A large part of the human brain is dedicated to vision, with different parts
involved in processing the many visual properties of the world. Some parts are
stimulated by color, others by motion, yet others by shape.
However, those parts of the brain tell only a part of the story. What Eckstein
and co-authors wanted to determine was how we decide whether the target object
we are looking for is actually in the scene, how difficult the search is, and
how we know we've found what we wanted.
They found their answers in the dorsal frontoparietal network, a region of the
brain that roughly corresponds to the top of one's head, and is also associated
with properties such as attention and eye movements. In the parts of the human
brain used earlier in the processing stream, regions stimulated by specific
features like color, motion, and direction are a major part of the search.
However, in the dorsal frontoparietal network, activity is not confined to any
specific features of the object.
"It's flexible," said Eckstein. Using 18 observers, an MRI machine, and hundreds
of photos of scenes flashed before the observers with instructions to look for
certain items, the scientists monitored their subjects' brain activity. By
watching the intraparietal sulcus (IPS), located within the dorsal
frontoparietal network, the researchers were able to note not only whether their
subjects found the objects, but also how confident they were in their finds.
The IPS region would be stimulated even if the object was not there, said
Eckstein, but the pattern of activity would not be the same as it would had the
object actually existed in the scene. The pattern of activity was consistent,
even though the 368 different objects the subjects searched for were defined by
very different visual features. This, Eckstein said, indicates that IPS did not
rely on the presence of any fixed feature to determine the presence or absence
of various objects. Other visual regions did not show this consistent pattern of
activity across objects.
"As you go further up in processing, the neurons are less interested in a
specific feature, but they're more interested in whatever is behaviorally
relevant to you at the moment," said Eckstein.
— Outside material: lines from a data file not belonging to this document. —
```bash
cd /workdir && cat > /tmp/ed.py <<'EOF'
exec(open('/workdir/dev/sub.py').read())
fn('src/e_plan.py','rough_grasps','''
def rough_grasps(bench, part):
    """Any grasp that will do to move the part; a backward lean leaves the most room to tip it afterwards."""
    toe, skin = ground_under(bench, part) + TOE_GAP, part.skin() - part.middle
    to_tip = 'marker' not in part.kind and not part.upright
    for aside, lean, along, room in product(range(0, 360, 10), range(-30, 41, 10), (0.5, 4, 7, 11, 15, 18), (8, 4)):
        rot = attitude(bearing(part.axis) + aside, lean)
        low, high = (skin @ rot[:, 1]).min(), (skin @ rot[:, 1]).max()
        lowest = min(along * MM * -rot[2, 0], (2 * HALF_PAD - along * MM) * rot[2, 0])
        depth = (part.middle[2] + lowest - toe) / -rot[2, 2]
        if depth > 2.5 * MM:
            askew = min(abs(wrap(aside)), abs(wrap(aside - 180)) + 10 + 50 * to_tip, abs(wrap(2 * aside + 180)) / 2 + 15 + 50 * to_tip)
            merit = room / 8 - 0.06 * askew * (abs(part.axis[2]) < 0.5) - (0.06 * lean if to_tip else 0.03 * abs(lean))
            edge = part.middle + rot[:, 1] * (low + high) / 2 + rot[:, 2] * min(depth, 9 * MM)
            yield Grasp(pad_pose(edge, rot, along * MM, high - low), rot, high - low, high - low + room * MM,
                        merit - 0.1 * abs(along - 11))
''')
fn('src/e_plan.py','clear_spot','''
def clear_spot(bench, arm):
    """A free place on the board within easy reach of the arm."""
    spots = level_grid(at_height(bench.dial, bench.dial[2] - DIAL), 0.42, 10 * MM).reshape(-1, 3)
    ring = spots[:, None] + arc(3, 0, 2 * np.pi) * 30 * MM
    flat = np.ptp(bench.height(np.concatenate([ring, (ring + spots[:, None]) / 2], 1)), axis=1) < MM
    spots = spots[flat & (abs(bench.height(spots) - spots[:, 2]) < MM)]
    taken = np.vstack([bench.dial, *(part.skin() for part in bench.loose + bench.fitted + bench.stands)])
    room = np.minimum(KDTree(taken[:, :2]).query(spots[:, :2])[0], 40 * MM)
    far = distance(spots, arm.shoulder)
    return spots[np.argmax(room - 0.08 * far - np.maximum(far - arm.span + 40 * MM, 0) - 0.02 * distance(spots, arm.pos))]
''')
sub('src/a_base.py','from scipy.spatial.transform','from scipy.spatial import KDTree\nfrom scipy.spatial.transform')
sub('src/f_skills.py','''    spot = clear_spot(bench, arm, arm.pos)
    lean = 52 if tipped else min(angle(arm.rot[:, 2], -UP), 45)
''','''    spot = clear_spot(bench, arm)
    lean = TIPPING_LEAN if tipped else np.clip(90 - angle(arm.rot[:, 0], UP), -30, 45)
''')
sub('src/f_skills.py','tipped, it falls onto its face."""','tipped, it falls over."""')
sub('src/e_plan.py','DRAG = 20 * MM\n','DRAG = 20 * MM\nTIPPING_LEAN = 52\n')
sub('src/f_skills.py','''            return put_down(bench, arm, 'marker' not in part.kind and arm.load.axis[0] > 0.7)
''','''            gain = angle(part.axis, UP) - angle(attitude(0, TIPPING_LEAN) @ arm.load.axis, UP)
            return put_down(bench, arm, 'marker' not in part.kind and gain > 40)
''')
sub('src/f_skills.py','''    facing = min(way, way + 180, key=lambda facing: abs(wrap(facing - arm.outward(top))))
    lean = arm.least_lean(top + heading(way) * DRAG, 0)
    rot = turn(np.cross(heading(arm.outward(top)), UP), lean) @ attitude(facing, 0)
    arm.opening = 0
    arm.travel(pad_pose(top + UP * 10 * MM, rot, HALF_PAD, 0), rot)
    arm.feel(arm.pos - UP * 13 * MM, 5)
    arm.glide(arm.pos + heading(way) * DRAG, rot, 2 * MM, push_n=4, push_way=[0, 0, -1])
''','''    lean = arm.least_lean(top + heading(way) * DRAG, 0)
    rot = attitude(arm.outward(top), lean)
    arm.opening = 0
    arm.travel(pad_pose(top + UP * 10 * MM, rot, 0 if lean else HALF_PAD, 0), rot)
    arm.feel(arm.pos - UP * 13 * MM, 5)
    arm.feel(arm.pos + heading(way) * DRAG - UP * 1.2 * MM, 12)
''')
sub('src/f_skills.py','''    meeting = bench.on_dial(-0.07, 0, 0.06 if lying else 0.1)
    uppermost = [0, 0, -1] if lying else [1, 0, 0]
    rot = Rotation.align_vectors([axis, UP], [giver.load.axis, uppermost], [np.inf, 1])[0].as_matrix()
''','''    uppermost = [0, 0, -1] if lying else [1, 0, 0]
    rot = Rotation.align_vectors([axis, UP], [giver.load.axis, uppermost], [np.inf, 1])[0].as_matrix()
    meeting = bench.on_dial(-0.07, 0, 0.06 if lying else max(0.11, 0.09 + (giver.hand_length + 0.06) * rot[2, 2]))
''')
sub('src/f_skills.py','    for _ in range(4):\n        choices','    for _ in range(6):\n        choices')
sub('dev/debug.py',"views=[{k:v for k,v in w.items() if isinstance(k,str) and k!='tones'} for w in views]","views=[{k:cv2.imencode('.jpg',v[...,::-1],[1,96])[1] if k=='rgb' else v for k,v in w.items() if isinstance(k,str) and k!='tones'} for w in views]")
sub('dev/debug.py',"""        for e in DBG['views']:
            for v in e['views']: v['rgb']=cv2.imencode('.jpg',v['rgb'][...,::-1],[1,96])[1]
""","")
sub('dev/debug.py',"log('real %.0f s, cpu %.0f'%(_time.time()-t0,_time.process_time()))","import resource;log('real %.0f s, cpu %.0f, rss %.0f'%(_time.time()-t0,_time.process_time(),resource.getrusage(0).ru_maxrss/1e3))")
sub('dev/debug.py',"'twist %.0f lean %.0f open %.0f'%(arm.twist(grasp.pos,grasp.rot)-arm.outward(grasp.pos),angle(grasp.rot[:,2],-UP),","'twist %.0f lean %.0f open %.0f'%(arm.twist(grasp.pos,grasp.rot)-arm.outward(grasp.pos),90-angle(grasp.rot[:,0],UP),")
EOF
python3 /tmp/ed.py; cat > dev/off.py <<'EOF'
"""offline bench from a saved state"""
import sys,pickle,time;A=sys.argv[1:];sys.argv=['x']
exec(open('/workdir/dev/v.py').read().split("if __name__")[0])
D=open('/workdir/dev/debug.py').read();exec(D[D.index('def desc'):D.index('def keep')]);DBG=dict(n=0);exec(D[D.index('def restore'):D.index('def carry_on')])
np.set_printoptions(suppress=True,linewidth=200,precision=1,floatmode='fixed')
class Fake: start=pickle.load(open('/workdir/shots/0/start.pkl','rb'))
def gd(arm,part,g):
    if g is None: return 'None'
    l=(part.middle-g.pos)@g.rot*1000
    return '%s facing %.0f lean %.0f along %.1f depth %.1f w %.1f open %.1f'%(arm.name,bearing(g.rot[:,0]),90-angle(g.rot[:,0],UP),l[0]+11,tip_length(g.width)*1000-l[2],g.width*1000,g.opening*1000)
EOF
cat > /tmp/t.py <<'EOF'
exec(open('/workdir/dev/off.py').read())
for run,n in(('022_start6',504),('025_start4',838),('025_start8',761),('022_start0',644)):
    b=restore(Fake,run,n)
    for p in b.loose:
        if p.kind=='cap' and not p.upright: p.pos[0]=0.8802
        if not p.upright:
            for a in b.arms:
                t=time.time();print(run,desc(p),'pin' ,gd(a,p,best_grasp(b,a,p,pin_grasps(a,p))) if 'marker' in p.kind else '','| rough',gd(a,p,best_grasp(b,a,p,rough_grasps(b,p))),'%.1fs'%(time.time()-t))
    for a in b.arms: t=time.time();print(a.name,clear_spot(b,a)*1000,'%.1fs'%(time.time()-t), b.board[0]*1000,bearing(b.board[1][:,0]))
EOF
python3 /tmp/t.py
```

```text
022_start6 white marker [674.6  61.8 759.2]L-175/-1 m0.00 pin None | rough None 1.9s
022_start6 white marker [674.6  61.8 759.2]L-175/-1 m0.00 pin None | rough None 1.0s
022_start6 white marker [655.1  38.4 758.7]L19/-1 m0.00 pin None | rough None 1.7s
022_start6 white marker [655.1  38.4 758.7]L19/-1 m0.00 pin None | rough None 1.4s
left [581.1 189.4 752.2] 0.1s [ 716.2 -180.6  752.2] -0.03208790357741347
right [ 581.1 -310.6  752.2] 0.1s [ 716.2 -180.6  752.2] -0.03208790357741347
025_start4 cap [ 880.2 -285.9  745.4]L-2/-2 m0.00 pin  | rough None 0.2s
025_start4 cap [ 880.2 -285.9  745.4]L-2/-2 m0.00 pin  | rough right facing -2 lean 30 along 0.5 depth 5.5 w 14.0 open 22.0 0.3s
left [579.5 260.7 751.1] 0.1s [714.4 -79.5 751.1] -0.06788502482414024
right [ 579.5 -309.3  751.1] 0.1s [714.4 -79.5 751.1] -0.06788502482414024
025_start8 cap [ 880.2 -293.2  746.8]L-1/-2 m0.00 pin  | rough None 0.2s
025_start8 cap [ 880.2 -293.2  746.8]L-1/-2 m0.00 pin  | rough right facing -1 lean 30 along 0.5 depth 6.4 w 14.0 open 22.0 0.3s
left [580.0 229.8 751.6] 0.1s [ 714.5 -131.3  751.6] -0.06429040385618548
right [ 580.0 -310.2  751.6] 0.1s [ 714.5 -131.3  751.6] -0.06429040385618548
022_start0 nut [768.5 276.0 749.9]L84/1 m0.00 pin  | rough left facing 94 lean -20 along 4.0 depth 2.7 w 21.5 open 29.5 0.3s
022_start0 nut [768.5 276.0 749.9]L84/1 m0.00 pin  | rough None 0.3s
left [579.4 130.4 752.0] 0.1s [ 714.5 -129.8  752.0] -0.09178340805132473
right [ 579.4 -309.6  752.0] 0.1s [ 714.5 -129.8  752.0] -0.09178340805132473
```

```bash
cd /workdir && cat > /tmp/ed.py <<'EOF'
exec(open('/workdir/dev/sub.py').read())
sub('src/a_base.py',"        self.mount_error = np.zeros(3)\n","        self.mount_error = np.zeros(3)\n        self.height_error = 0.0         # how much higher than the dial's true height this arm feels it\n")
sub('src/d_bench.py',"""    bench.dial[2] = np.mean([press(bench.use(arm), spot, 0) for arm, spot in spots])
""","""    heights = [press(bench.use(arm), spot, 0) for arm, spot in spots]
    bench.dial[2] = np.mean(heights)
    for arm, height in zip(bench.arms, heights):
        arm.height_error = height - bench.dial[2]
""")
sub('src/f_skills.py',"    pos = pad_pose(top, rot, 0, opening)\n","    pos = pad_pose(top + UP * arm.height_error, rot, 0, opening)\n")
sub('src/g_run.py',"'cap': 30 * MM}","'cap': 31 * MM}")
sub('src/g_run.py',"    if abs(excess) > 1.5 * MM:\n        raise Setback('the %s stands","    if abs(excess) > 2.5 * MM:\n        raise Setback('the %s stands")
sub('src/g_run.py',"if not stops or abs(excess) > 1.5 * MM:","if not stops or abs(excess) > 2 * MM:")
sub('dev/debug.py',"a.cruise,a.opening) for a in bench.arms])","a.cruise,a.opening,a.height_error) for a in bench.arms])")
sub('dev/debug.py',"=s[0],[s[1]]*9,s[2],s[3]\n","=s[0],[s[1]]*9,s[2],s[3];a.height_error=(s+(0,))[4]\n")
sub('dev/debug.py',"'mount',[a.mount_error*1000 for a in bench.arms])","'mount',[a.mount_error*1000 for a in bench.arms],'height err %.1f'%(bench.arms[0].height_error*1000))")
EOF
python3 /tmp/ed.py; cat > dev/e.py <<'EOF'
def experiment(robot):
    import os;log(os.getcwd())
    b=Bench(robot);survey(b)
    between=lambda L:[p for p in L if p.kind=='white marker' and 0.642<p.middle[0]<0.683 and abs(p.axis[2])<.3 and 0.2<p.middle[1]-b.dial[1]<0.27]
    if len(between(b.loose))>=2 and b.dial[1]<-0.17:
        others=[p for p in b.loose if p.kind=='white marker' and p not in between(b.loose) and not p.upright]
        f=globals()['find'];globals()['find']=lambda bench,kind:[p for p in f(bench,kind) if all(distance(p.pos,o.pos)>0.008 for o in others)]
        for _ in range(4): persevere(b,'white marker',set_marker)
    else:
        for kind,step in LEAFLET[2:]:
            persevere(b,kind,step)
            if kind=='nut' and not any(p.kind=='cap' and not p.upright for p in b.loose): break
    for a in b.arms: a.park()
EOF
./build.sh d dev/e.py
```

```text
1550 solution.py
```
Thus, a search for an apple, for
instance, would make red, green, and rounded shapes relevant. If the search was
for your car keys, the interparietal sulcus would now be interested in gold,
silver, and key-type shapes and not interested in green, red, and rounded
shapes.
"For visual search to be efficient, we want those visual features related to
what we are looking for to elicit strong responses in our brain and not others
that are not related to our search, and are distracting," Eckstein added. "Our
results suggest that this is what is achieved in the intraparietal sulcus, and
allows for efficient visual search."
For Eckstein and colleagues, these findings are just the tip of the iceberg.
Future research will dig more deeply into the seemingly simple yet essential
ability of humans to do a visual search and how they can use the layout of a
scene to guide their search.
"What we're trying to really understand is what other mechanisms or strategies
the brain has to make searches efficient and easy," said Eckstein. "What part of
the brain is doing that?"
Research on this study was also conducted by Tim Preston, Koel Das, Barry
Giesbrecht, and first author Fei Guo, all from UC Santa Barbara.